Encryption Algorithms Explained: Types and Standards

Protecting data at rest, in transit, and in use all comes down to one question: which encryption algorithm is doing the work, and how strong is it? Choosing the wrong algorithm, or relying on an outdated standard, leaves organizations open to credential theft, data interception, and compliance failures.

This guide covers the major categories of encryption algorithms, the named standards IT teams encounter in practice, the role hashing plays alongside encryption, and what post-quantum developments mean for organizations planning ahead.

What Are Encryption Algorithms?

An encryption algorithm is a mathematical procedure that converts plaintext data into ciphertext using a key, making the data unreadable to anyone who does not hold the correct key for decryption.

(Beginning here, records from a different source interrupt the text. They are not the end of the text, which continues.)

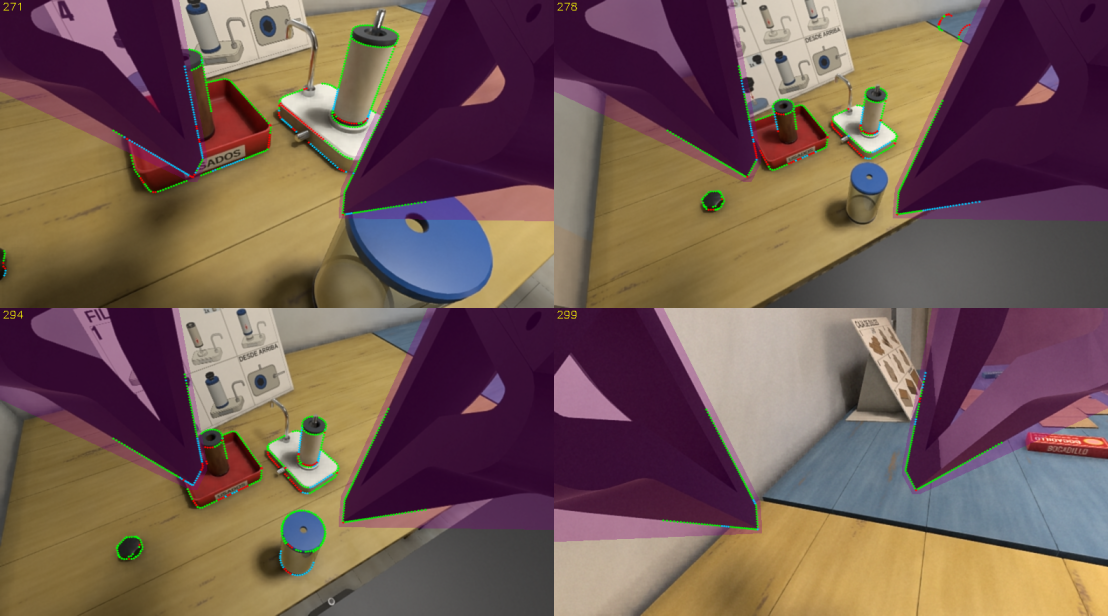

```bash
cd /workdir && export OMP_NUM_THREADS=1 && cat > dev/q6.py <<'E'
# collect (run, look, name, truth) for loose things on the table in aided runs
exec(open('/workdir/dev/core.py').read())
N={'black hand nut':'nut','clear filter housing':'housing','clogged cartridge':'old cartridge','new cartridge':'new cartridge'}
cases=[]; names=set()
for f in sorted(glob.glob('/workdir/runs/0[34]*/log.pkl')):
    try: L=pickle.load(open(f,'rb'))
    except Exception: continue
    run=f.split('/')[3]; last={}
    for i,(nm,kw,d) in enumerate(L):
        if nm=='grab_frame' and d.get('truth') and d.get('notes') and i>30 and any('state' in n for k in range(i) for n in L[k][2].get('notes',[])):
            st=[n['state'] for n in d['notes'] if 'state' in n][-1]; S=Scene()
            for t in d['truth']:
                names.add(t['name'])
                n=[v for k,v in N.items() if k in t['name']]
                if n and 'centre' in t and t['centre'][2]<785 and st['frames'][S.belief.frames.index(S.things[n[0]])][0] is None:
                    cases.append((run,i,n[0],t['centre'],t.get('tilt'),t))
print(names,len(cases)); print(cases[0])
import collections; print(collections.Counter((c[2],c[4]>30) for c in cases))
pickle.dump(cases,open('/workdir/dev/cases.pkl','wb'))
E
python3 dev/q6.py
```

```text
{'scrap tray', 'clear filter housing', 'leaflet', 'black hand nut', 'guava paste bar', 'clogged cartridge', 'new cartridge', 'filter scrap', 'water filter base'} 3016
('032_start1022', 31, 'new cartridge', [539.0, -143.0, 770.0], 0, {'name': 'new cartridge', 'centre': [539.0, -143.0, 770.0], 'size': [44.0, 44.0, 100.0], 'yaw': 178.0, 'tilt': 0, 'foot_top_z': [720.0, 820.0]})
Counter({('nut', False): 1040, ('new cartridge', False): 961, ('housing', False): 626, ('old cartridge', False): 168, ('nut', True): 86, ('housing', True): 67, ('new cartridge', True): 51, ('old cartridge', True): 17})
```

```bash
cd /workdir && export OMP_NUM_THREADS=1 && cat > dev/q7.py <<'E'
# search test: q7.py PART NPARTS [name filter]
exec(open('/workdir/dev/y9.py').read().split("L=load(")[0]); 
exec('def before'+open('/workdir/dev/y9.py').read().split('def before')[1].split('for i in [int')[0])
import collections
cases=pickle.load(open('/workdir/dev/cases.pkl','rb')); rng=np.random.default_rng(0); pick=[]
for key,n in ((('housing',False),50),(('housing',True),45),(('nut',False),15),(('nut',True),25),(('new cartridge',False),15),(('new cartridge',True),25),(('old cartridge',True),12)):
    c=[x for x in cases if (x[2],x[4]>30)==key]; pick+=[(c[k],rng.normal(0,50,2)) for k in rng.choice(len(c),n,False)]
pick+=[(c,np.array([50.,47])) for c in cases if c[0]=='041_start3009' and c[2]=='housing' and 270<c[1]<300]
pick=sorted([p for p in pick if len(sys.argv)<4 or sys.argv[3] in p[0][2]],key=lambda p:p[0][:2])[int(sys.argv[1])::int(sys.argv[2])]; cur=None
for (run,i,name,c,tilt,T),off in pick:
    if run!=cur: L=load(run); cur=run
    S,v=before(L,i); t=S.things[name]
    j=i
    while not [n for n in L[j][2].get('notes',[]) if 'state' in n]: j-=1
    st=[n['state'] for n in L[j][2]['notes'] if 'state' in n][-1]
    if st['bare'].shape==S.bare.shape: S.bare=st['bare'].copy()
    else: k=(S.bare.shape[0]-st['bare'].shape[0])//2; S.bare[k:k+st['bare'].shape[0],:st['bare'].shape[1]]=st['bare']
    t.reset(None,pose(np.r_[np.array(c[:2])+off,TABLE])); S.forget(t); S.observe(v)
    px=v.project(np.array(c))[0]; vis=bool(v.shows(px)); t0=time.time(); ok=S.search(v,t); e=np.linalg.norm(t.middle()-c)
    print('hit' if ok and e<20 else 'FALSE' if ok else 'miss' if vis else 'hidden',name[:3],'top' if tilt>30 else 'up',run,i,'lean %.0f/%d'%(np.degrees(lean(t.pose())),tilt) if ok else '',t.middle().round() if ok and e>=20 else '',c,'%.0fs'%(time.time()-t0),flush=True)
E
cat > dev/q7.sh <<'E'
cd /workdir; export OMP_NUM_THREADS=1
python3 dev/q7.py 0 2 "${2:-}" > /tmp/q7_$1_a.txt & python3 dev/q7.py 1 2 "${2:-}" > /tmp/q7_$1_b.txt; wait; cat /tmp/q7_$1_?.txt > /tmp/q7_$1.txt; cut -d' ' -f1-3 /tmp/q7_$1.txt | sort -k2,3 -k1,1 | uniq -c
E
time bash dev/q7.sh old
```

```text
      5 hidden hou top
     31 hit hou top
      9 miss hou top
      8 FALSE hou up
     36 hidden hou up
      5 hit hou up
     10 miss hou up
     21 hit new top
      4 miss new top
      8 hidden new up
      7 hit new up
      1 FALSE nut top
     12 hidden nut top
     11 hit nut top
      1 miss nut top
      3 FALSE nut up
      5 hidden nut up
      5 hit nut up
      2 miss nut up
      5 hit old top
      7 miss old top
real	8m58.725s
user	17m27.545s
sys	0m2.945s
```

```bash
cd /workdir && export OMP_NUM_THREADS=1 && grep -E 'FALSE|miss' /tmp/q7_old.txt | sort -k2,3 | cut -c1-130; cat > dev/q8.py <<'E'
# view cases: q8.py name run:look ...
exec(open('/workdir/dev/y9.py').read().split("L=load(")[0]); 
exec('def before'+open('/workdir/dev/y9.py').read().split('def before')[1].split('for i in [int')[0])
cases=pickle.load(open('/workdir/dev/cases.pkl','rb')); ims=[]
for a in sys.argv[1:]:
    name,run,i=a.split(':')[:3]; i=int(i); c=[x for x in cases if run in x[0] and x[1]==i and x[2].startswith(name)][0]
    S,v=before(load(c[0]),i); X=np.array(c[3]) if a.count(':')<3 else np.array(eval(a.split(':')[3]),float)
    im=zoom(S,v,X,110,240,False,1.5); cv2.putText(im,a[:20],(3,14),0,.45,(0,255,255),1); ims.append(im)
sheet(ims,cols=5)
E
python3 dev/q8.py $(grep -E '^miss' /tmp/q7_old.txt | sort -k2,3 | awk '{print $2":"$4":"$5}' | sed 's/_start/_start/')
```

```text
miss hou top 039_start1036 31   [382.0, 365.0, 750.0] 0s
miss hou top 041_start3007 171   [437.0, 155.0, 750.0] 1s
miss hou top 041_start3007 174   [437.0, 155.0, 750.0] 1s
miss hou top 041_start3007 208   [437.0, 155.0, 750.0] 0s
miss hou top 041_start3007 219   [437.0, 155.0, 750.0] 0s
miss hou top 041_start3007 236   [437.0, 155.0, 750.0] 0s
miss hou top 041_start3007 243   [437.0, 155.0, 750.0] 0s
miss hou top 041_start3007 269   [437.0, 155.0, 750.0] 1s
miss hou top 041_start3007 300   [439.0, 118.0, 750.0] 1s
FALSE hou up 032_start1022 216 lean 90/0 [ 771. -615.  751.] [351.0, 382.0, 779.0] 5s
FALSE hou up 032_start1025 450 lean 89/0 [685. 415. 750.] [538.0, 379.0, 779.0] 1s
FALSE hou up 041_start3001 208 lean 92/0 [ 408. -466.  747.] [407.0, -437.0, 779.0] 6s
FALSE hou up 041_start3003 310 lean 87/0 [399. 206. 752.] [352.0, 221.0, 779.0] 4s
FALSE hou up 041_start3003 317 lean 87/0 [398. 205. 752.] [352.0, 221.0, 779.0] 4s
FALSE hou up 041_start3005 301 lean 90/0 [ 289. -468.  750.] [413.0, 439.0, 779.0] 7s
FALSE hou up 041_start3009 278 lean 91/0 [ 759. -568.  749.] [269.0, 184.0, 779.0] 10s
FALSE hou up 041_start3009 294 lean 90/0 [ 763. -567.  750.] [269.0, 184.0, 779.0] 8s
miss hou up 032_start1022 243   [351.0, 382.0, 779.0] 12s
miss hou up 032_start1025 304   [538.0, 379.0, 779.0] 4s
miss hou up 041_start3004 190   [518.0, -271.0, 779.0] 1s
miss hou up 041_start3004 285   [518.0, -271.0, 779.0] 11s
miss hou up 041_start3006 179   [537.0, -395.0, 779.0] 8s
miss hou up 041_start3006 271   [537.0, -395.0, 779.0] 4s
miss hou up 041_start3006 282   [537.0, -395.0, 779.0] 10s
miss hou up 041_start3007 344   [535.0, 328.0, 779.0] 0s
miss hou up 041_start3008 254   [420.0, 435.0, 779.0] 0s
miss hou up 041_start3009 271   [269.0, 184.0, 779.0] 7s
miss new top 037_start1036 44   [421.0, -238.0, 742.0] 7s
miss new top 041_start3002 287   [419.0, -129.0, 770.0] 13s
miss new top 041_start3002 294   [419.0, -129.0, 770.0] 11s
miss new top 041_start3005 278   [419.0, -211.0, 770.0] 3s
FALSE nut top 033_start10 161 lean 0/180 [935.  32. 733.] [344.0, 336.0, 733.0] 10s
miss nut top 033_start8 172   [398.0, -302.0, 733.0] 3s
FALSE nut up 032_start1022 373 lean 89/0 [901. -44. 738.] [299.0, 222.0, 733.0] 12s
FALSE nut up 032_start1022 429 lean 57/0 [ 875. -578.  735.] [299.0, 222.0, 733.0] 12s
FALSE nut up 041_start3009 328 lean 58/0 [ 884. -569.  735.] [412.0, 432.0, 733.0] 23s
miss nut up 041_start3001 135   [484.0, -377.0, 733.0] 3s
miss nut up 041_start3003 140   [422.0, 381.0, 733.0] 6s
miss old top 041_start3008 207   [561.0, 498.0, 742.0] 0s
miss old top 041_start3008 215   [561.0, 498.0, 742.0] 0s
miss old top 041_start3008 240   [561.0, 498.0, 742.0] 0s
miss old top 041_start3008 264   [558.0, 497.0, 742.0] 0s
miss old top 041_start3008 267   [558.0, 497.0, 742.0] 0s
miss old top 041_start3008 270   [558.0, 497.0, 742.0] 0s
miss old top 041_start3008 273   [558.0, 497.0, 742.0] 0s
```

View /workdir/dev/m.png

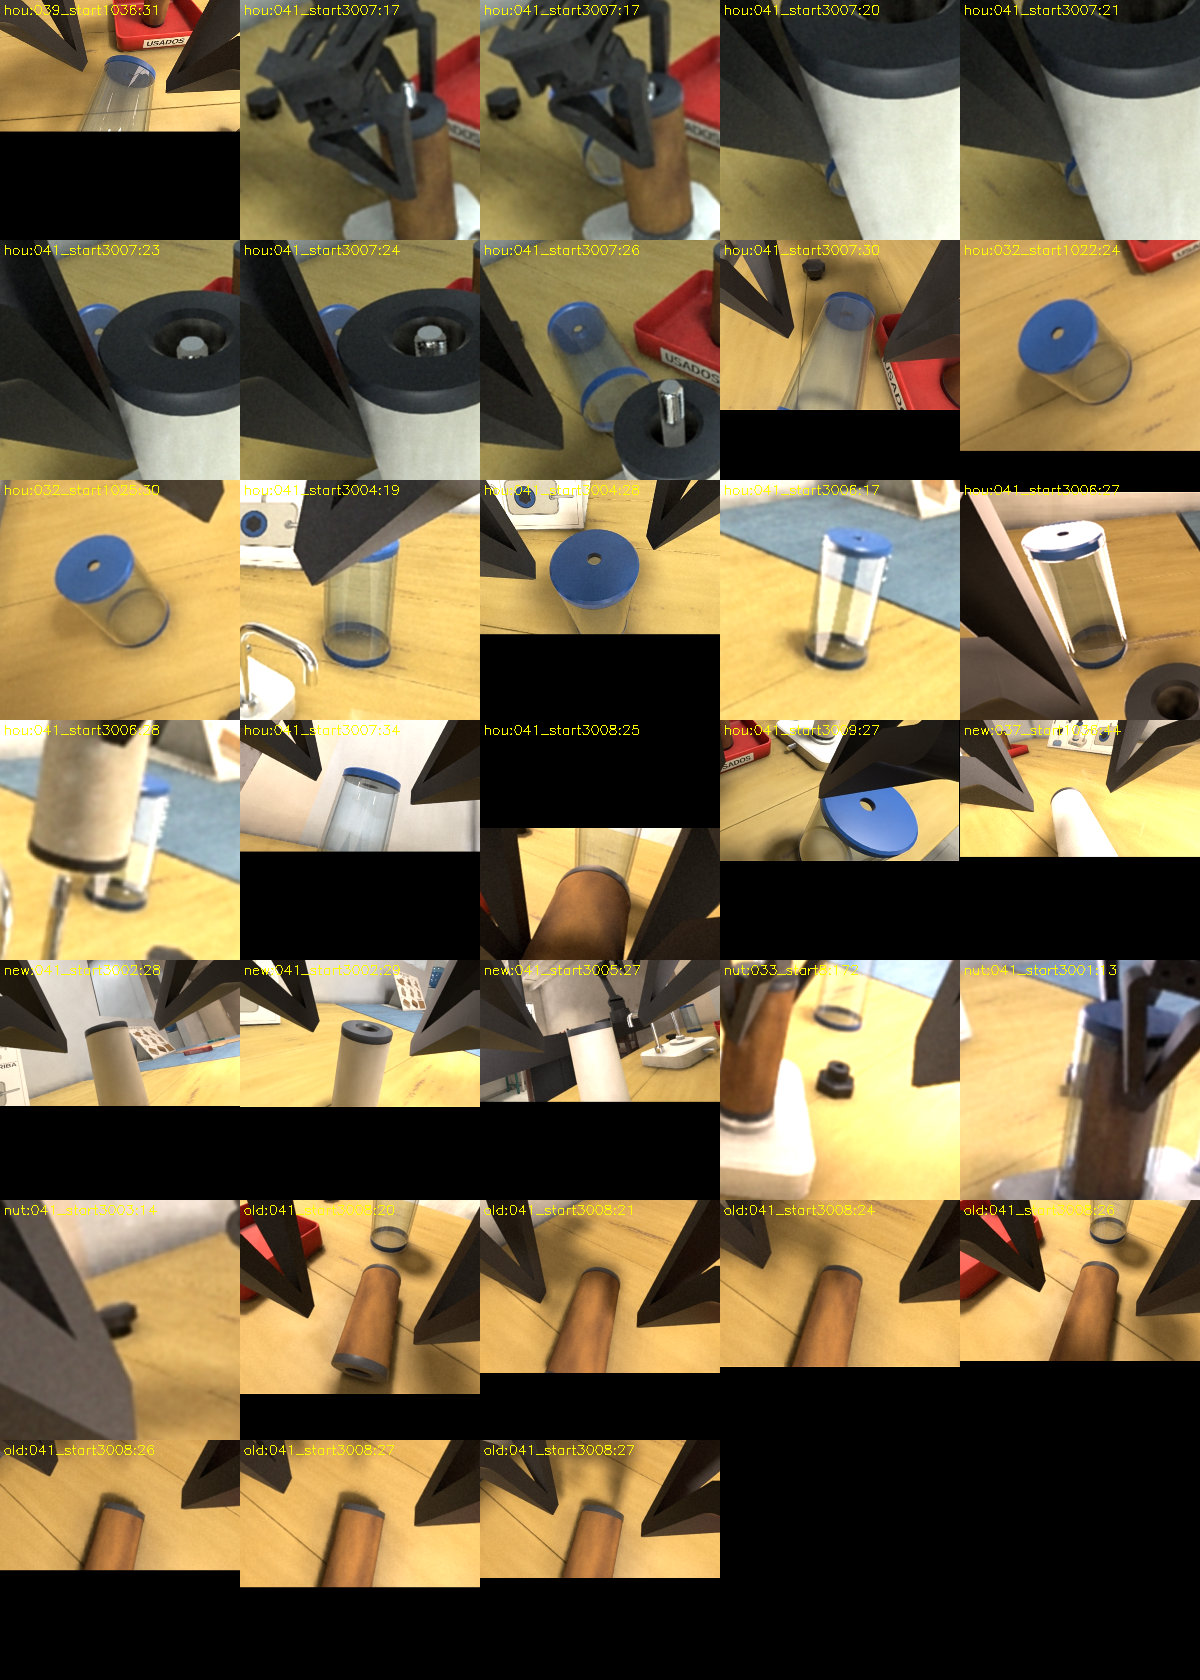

Two primary properties define any encryption algorithm:

• Confidentiality: Only the key holder can read the encrypted data.
• Integrity: Some algorithms also detect whether data has been altered since it was encrypted.

The strength of an algorithm depends on its key length, the complexity of the mathematical operation, and whether known attacks can reduce the time required to break it. A 56-bit key can be exhaustively searched in hours with modern hardware; a 256-bit key cannot be feasibly brute-forced with any computing infrastructure that currently exists.

Symmetric Encryption Algorithms

Symmetric encryption uses a single secret key to both encrypt and decrypt data. Because the same key performs both operations, symmetric algorithms are fast and computationally efficient, making them the standard choice for encrypting large volumes of data.

The central challenge with symmetric encryption is key distribution: both parties must somehow share that secret key without exposing it to interception.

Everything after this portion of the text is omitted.